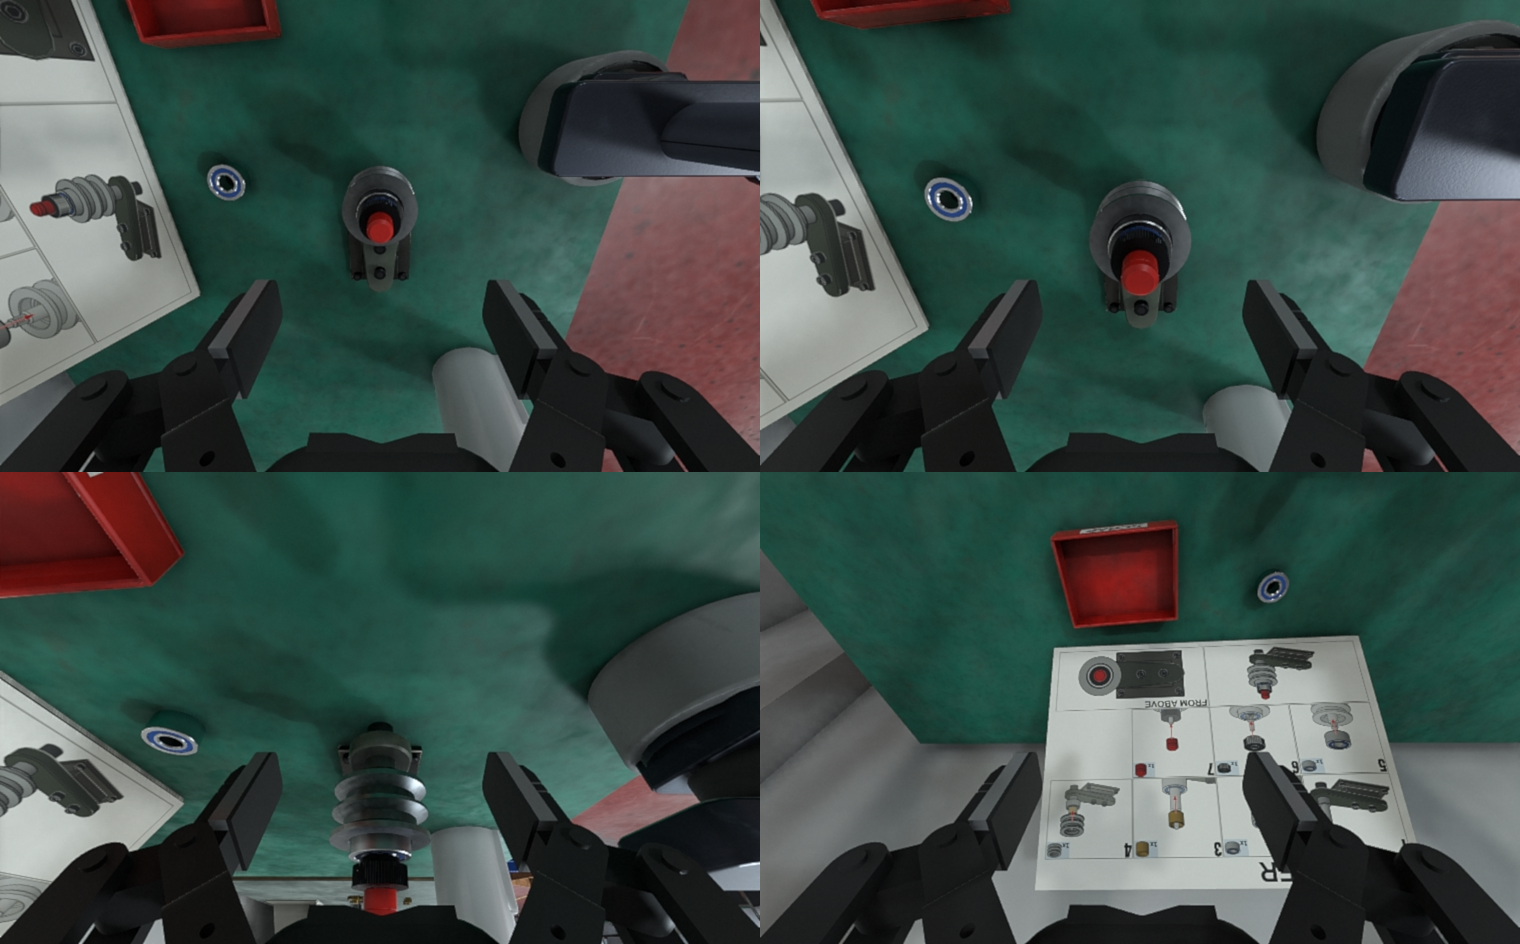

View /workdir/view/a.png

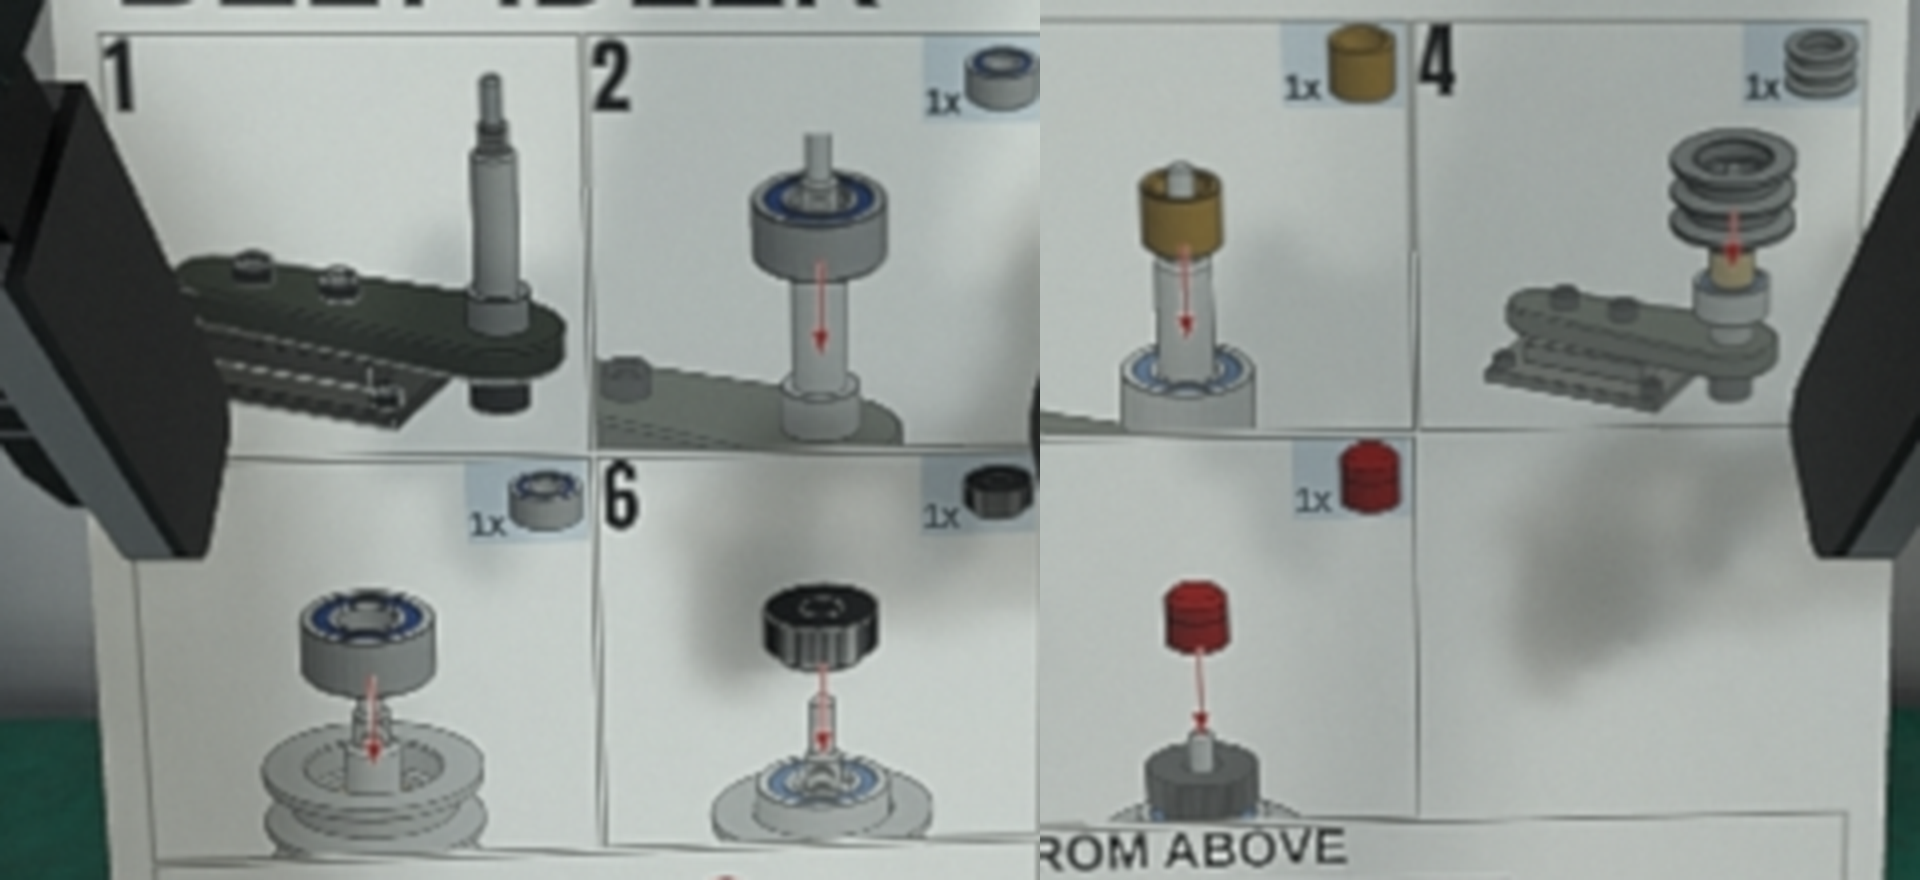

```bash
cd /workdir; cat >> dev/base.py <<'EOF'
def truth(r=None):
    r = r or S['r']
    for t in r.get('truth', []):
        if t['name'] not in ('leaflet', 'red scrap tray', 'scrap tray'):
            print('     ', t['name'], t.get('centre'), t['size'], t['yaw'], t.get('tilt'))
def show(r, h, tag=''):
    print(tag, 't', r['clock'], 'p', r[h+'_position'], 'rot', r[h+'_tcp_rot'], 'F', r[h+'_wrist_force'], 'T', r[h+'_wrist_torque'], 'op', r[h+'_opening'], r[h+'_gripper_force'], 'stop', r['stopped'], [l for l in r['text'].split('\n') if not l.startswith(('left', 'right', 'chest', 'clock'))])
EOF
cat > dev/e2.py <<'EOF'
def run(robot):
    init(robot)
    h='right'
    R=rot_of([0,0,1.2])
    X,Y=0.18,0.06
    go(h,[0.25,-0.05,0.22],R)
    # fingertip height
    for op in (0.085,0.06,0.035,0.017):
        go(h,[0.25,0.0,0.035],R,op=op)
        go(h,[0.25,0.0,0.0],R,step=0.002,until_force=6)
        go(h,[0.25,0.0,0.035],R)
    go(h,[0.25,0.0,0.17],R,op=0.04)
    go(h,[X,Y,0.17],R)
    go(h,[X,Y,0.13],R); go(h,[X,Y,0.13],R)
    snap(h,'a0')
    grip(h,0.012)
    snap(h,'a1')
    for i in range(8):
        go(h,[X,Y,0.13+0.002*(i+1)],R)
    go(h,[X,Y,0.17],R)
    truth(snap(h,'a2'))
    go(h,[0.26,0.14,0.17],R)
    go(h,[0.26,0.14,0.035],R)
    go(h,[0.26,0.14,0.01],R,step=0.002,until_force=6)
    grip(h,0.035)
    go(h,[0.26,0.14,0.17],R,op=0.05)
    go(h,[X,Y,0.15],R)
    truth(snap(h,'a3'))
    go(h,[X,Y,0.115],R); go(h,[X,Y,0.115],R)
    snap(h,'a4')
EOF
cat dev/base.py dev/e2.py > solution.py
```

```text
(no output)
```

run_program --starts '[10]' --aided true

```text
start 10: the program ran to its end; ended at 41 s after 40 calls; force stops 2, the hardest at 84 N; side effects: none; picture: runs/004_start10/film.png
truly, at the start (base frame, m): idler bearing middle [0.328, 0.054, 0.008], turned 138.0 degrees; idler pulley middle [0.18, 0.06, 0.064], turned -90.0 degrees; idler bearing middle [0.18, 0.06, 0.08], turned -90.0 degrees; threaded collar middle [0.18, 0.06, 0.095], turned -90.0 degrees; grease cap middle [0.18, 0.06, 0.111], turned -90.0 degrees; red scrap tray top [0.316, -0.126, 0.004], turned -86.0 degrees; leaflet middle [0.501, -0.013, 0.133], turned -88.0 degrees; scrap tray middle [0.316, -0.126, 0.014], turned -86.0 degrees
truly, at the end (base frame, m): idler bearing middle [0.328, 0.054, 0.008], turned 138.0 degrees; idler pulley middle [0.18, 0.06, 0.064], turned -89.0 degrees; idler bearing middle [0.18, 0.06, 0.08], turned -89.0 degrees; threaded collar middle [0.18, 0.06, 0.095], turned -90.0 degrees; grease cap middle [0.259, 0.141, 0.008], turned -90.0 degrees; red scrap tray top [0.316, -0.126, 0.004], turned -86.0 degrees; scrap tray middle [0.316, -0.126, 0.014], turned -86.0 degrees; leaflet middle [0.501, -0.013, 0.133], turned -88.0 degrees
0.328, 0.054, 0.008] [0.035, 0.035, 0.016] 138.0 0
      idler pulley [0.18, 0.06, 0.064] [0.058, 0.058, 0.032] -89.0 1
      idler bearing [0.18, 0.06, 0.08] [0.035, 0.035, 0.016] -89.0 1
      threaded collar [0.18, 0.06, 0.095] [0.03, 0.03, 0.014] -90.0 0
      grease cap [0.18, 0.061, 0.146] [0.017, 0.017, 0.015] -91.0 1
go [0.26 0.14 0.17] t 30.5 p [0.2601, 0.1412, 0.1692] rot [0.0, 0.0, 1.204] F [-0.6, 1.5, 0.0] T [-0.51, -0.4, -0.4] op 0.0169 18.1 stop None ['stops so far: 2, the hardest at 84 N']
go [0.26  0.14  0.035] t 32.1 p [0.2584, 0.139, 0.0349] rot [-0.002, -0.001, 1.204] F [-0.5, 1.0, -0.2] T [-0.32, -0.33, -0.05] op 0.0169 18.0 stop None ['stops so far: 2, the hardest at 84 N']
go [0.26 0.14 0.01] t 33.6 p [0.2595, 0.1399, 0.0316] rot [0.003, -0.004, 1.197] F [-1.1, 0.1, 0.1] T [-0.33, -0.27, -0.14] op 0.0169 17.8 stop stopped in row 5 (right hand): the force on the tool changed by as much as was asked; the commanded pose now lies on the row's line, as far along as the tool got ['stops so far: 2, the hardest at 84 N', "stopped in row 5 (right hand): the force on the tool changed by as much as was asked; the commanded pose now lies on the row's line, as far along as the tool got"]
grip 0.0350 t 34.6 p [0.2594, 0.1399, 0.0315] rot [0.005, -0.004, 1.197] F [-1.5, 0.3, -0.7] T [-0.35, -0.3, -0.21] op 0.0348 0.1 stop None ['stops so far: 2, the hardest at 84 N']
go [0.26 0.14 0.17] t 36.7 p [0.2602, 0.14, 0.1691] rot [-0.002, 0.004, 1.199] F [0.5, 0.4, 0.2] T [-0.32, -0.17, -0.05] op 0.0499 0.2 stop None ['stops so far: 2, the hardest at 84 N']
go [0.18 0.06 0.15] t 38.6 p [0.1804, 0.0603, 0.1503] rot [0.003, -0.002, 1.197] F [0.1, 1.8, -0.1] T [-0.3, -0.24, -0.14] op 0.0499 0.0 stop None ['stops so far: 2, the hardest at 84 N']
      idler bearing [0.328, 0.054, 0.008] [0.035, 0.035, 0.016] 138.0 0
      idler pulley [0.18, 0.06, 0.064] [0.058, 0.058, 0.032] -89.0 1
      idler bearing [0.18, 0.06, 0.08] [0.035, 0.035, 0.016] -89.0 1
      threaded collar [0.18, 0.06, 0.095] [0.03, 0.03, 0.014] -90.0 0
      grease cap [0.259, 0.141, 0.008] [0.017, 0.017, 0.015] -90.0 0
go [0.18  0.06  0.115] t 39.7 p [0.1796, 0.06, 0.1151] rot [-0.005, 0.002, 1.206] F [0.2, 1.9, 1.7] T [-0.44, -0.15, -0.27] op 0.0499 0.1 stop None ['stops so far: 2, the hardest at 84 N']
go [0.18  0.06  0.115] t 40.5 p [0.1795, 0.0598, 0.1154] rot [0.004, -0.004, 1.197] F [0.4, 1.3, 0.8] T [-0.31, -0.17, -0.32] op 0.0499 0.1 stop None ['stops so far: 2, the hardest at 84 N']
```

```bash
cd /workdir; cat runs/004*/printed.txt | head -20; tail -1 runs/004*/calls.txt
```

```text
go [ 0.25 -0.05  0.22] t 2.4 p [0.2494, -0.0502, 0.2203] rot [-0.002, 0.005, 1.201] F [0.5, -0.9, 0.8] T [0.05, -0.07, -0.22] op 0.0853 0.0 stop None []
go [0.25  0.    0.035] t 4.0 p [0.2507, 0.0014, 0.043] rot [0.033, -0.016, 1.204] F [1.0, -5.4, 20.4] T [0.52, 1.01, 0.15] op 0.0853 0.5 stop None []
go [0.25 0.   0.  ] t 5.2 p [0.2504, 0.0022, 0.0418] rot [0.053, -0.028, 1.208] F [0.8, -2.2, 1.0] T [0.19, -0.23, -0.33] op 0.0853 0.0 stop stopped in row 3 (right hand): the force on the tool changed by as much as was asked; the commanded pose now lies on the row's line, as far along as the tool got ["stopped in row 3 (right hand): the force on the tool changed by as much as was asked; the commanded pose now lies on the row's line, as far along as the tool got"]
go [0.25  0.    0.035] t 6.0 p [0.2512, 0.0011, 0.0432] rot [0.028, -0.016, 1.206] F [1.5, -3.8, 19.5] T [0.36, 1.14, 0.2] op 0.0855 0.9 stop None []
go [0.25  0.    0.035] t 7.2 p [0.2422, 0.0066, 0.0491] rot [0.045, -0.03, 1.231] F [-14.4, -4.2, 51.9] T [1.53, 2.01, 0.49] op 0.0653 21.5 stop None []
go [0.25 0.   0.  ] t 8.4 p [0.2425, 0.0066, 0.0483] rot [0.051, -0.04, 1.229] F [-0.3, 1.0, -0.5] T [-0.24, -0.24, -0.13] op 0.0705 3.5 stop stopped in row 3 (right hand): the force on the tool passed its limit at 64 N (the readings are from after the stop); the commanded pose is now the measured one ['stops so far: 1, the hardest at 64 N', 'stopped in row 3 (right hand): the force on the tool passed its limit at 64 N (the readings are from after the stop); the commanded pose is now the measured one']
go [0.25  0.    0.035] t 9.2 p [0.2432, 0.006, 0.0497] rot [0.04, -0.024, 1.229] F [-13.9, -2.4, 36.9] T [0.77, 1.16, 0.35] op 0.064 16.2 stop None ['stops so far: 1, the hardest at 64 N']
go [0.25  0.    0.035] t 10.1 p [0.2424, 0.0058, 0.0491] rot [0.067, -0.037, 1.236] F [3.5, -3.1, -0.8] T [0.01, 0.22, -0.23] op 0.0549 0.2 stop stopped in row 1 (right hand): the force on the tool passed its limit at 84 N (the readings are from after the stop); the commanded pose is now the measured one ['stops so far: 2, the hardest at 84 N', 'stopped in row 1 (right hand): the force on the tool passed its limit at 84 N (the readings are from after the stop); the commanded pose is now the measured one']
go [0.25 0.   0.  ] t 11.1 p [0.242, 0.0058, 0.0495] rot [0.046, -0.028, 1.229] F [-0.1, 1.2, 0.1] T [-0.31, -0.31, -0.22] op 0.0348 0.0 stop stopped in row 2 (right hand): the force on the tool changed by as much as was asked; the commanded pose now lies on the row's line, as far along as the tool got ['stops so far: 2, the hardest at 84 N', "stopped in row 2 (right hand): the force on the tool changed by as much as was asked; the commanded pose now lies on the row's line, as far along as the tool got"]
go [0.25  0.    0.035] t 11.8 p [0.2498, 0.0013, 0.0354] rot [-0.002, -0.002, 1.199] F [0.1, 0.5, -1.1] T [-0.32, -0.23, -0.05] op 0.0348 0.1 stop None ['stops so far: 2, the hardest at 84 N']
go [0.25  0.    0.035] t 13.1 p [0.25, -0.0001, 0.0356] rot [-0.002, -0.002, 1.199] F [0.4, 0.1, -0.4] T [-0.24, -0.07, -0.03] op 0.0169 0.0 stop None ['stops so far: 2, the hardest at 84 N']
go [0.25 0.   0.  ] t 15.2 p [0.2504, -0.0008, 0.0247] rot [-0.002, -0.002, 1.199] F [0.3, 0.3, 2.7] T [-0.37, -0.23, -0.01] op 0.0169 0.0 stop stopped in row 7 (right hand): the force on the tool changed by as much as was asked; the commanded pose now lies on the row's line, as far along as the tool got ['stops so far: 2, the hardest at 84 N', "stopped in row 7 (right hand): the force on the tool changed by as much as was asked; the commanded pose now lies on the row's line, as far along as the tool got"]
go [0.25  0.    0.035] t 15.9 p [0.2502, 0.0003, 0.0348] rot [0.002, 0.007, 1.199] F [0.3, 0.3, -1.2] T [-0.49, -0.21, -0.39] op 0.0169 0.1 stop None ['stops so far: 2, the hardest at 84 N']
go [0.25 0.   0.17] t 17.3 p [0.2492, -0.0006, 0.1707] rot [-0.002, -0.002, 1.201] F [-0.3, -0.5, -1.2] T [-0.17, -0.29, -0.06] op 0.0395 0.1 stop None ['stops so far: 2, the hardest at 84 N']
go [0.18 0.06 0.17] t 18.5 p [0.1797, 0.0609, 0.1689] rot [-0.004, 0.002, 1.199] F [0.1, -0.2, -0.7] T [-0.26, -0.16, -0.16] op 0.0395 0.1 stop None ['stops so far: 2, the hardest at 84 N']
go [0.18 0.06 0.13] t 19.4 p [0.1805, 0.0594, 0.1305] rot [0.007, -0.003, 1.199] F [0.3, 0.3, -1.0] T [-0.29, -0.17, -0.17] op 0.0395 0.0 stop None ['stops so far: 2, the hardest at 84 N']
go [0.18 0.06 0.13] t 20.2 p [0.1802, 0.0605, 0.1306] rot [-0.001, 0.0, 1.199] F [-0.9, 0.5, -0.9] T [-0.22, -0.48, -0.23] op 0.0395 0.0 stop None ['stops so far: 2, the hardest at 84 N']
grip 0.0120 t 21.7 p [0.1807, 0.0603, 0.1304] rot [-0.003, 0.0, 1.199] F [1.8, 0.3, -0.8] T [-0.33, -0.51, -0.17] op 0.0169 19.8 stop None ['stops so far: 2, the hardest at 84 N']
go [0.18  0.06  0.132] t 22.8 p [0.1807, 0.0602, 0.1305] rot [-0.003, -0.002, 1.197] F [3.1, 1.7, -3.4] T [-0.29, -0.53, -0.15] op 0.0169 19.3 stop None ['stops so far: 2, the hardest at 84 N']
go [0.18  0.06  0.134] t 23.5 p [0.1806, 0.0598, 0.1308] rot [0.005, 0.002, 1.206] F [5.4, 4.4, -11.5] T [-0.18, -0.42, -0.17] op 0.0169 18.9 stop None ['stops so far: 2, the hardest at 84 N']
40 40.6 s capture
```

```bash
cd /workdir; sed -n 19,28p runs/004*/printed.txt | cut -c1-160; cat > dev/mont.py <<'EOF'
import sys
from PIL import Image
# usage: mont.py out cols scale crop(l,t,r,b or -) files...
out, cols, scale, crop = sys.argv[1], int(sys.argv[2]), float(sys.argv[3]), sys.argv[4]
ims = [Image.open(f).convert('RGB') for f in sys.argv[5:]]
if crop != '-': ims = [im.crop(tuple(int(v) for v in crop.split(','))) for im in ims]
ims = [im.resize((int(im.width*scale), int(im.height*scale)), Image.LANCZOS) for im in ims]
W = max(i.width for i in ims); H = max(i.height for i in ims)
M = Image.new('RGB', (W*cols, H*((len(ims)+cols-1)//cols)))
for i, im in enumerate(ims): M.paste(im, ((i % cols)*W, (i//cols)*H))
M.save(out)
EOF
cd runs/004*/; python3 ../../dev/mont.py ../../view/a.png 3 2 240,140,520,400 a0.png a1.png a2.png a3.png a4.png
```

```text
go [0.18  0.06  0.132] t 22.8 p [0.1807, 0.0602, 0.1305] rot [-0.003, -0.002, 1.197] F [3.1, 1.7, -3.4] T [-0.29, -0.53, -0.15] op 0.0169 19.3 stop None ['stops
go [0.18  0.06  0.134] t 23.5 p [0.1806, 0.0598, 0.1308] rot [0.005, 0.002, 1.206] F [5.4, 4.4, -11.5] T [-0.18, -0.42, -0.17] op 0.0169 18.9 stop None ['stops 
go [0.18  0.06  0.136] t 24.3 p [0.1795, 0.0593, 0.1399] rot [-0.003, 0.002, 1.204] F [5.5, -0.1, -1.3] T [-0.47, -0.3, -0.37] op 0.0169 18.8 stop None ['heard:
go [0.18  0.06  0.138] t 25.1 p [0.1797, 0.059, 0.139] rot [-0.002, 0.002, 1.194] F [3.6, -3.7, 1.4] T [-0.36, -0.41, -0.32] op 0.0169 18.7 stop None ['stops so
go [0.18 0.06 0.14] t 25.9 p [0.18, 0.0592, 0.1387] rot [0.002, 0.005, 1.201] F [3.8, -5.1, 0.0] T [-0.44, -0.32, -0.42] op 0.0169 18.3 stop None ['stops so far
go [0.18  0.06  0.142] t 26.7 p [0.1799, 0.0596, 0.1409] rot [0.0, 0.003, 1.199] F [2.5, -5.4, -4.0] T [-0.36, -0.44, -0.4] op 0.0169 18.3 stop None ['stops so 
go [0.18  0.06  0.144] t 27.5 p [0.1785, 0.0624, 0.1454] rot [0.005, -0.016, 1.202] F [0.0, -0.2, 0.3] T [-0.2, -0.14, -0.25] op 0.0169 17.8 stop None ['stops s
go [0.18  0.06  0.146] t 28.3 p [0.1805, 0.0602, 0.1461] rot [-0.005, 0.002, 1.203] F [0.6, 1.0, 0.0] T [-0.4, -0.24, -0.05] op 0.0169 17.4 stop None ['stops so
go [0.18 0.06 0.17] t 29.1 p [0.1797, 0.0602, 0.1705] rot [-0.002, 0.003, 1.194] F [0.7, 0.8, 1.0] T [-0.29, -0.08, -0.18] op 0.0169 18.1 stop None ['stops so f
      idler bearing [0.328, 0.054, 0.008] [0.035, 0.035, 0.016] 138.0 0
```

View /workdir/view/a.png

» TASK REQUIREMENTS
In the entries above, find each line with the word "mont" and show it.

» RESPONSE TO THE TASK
cd /workdir; sed -n 19,28p runs/004*/printed.txt | cut -c1-160; cat > dev/mont.py <<'EOF'
# usage: mont.py out cols scale crop(l,t,r,b or -) files...
cd runs/004*/; python3 ../../dev/mont.py ../../view/a.png 3 2 240,140,520,400 a0.png a1.png a2.png a3.png a4.png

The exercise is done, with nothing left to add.